The Language Drift. Aviation Infinity serves users in multiple languages. A prompt that worked perfectly in English started producing mixed-language output for French-speaking users -- half French, half English. The system message said "respond in the user's language" but didn't specify what to do when the user's input contained English technical terms. Fix: explicit instruction to "respond entirely in {language}, using {language} translations for technical terms where standard translations exist."
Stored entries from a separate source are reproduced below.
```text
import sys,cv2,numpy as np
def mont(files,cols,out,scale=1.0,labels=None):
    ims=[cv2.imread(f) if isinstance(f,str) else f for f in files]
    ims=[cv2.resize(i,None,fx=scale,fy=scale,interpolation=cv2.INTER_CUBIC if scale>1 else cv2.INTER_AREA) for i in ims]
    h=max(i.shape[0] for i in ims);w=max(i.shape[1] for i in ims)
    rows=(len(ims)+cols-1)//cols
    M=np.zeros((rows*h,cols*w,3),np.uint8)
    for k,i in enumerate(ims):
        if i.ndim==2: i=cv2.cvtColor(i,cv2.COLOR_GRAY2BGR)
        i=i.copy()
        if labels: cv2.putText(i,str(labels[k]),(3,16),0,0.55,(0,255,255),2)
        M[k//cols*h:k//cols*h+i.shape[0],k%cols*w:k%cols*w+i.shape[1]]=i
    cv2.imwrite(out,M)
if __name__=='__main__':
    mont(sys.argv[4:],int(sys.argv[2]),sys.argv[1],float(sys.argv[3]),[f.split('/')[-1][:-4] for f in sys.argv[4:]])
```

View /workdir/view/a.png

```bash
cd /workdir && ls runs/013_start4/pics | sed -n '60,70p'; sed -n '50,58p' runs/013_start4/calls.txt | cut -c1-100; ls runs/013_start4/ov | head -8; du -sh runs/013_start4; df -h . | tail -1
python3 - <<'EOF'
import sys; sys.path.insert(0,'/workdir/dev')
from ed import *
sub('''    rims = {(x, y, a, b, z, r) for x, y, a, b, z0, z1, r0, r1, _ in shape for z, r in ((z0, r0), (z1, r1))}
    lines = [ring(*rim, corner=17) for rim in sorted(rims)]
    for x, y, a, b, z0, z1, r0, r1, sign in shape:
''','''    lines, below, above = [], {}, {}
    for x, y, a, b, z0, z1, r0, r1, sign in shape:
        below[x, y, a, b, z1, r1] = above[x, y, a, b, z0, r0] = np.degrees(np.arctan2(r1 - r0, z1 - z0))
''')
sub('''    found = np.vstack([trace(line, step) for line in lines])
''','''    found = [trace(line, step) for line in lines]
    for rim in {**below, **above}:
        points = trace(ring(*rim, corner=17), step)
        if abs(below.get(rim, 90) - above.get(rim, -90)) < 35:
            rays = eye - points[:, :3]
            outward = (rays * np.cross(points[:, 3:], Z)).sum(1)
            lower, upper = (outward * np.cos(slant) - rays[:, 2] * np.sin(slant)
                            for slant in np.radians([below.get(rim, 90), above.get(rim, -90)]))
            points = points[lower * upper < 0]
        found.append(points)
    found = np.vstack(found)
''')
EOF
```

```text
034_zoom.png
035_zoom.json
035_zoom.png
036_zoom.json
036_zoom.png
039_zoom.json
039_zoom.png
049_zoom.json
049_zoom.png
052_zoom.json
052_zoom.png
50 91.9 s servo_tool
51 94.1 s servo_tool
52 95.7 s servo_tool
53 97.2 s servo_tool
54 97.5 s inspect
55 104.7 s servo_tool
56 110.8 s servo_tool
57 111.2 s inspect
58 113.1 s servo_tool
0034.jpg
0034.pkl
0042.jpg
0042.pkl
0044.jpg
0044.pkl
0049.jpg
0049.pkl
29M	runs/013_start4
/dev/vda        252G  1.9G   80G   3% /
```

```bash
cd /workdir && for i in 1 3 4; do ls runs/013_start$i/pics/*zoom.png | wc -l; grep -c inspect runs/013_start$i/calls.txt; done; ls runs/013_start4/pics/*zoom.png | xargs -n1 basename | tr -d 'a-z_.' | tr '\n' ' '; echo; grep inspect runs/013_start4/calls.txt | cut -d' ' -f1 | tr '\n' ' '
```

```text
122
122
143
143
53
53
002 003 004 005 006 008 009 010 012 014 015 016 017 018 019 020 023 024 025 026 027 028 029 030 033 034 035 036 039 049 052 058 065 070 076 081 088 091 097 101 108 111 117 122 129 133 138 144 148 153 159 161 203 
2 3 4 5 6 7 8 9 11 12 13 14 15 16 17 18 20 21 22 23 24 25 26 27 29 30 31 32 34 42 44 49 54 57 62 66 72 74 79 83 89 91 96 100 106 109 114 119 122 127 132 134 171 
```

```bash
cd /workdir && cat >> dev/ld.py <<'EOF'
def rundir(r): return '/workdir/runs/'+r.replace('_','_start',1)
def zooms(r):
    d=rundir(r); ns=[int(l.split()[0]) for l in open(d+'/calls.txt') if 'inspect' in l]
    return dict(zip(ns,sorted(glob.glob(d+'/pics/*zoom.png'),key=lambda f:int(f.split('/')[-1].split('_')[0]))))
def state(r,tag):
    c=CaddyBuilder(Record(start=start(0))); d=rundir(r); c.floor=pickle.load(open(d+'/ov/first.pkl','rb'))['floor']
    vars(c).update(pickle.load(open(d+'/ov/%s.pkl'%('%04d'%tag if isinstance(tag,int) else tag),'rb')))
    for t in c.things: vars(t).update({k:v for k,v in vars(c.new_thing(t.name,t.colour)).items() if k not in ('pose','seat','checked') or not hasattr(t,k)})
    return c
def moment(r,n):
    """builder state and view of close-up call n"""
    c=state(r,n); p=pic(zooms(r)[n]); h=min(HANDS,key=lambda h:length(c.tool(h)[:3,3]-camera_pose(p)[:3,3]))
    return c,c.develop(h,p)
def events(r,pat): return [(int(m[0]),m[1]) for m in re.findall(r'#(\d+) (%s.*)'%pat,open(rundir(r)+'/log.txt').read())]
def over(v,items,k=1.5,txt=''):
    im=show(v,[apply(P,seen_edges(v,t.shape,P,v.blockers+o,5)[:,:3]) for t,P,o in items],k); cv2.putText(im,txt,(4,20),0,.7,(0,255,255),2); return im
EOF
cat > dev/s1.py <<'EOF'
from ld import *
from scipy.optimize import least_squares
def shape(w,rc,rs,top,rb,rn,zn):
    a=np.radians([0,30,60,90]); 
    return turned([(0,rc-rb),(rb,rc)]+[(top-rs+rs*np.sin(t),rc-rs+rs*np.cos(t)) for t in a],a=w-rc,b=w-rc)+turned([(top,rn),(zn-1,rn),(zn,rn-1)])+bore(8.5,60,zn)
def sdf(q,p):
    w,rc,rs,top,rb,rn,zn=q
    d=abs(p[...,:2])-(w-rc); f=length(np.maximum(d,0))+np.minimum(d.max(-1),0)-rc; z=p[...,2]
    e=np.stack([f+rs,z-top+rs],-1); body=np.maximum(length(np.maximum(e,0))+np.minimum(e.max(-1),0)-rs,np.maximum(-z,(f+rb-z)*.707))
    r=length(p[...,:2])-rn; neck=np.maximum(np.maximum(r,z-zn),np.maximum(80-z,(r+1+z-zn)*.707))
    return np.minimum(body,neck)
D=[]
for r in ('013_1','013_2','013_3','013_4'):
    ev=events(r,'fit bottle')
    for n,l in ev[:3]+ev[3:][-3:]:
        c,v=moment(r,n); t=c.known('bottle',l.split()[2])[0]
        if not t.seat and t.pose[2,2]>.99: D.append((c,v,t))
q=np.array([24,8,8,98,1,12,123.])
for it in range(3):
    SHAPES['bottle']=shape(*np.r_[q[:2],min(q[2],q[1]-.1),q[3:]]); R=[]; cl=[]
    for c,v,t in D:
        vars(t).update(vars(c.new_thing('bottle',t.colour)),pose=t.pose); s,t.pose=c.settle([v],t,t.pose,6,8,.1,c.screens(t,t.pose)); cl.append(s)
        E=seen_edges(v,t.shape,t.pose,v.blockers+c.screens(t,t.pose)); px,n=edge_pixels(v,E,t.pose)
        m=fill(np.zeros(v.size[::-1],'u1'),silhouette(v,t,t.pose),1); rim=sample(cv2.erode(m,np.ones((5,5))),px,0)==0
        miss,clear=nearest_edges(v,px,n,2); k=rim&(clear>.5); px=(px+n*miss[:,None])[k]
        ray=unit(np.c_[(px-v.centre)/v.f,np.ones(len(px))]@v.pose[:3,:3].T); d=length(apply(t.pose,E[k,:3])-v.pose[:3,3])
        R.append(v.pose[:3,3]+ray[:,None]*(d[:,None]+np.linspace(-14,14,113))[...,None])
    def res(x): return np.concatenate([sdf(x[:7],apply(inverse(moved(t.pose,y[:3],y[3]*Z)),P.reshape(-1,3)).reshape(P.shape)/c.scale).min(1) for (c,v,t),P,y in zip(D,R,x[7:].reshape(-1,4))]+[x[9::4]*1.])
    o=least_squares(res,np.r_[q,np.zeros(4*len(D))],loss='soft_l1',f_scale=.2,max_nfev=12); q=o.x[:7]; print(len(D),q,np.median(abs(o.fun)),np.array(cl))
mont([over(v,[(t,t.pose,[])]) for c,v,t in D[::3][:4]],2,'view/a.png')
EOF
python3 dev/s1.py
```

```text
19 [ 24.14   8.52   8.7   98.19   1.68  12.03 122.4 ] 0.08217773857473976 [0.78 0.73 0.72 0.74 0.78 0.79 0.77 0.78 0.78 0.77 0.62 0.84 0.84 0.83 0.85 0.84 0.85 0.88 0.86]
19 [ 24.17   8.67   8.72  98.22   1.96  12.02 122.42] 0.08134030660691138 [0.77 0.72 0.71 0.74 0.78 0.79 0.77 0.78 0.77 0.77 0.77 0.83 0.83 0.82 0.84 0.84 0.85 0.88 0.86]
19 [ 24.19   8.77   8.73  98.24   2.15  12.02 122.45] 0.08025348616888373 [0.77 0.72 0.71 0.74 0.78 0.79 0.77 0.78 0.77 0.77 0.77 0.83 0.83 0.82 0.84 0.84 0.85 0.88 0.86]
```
The Confident Wrong Answer. An Aviation Infinity explanation confidently stated an incorrect fact about instrument approaches. The explanation sounded authoritative and a student flagged it. This was a hallucination that passed through my validation because the validation was checking format, not factual accuracy. Fix: added a retrieval step that pulls relevant verified content and includes it as context in the prompt, grounding the model's response in trusted sources.
The Meta-Lesson
The most important thing I've learned about production prompt engineering is that it's iterative, data-driven work. The first version of every prompt is mediocre. You ship it, observe how it behaves with real inputs, and improve. The tenth version is good. The twentieth version is excellent.
This means you need infrastructure for iteration: logging, monitoring, evaluation, and a deployment pipeline that makes prompt updates easy. Invest in this infrastructure early. It pays dividends forever.
Prompt engineering isn't a one-time task. It is an ongoing practice, closer to maintaining a codebase than writing a document. Treat it accordingly.